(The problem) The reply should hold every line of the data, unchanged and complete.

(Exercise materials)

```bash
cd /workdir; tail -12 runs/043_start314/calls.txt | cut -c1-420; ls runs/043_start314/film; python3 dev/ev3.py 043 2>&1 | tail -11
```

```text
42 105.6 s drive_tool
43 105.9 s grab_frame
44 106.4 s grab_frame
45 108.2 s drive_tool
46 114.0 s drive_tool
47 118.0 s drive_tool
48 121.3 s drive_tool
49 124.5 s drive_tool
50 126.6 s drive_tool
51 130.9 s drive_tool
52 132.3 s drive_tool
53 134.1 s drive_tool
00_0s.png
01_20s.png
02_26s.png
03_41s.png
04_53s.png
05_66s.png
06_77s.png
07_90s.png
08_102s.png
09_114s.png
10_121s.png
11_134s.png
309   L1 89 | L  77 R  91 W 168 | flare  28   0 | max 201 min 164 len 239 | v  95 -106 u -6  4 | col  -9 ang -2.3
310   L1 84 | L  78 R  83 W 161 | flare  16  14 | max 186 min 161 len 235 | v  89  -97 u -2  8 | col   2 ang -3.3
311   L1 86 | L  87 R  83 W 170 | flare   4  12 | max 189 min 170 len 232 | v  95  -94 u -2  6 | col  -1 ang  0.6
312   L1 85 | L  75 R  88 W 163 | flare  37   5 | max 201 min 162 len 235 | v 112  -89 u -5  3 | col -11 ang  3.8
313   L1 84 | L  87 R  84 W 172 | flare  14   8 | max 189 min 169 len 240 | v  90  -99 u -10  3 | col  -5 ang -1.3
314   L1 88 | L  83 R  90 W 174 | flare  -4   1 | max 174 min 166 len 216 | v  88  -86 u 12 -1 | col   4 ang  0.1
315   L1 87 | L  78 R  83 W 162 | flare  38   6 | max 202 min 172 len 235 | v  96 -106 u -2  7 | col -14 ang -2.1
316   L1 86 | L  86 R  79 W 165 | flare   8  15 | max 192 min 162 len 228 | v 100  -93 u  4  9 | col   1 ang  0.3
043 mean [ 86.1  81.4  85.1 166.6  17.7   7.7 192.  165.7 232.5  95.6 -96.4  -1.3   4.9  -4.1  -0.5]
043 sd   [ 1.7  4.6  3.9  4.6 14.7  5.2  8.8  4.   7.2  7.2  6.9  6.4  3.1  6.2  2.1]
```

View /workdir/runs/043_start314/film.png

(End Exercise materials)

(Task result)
```bash
cd /workdir; tail -12 runs/043_start314/calls.txt | cut -c1-420; ls runs/043_start314/film; python3 dev/ev3.py 043 2>&1 | tail -11
```

```text
42 105.6 s drive_tool
43 105.9 s grab_frame
44 106.4 s grab_frame
45 108.2 s drive_tool
46 114.0 s drive_tool
47 118.0 s drive_tool
48 121.3 s drive_tool
49 124.5 s drive_tool
50 126.6 s drive_tool
51 130.9 s drive_tool
52 132.3 s drive_tool
53 134.1 s drive_tool
00_0s.png
01_20s.png
02_26s.png
03_41s.png
04_53s.png
05_66s.png
06_77s.png
07_90s.png
08_102s.png
09_114s.png
10_121s.png
11_134s.png
309   L1 89 | L  77 R  91 W 168 | flare  28   0 | max 201 min 164 len 239 | v  95 -106 u -6  4 | col  -9 ang -2.3
310   L1 84 | L  78 R  83 W 161 | flare  16  14 | max 186 min 161 len 235 | v  89  -97 u -2  8 | col   2 ang -3.3
311   L1 86 | L  87 R  83 W 170 | flare   4  12 | max 189 min 170 len 232 | v  95  -94 u -2  6 | col  -1 ang  0.6
312   L1 85 | L  75 R  88 W 163 | flare  37   5 | max 201 min 162 len 235 | v 112  -89 u -5  3 | col -11 ang  3.8
313   L1 84 | L  87 R  84 W 172 | flare  14   8 | max 189 min 169 len 240 | v  90  -99 u -10  3 | col  -5 ang -1.3
314   L1 88 | L  83 R  90 W 174 | flare  -4   1 | max 174 min 166 len 216 | v  88  -86 u 12 -1 | col   4 ang  0.1
315   L1 87 | L  78 R  83 W 162 | flare  38   6 | max 202 min 172 len 235 | v  96 -106 u -2  7 | col -14 ang -2.1
316   L1 86 | L  86 R  79 W 165 | flare   8  15 | max 192 min 162 len 228 | v 100  -93 u  4  9 | col   1 ang  0.3
043 mean [ 86.1  81.4  85.1 166.6  17.7   7.7 192.  165.7 232.5  95.6 -96.4  -1.3   4.9  -4.1  -0.5]
043 sd   [ 1.7  4.6  3.9  4.6 14.7  5.2  8.8  4.   7.2  7.2  6.9  6.4  3.1  6.2  2.1]
```

View /workdir/runs/043_start314/film.png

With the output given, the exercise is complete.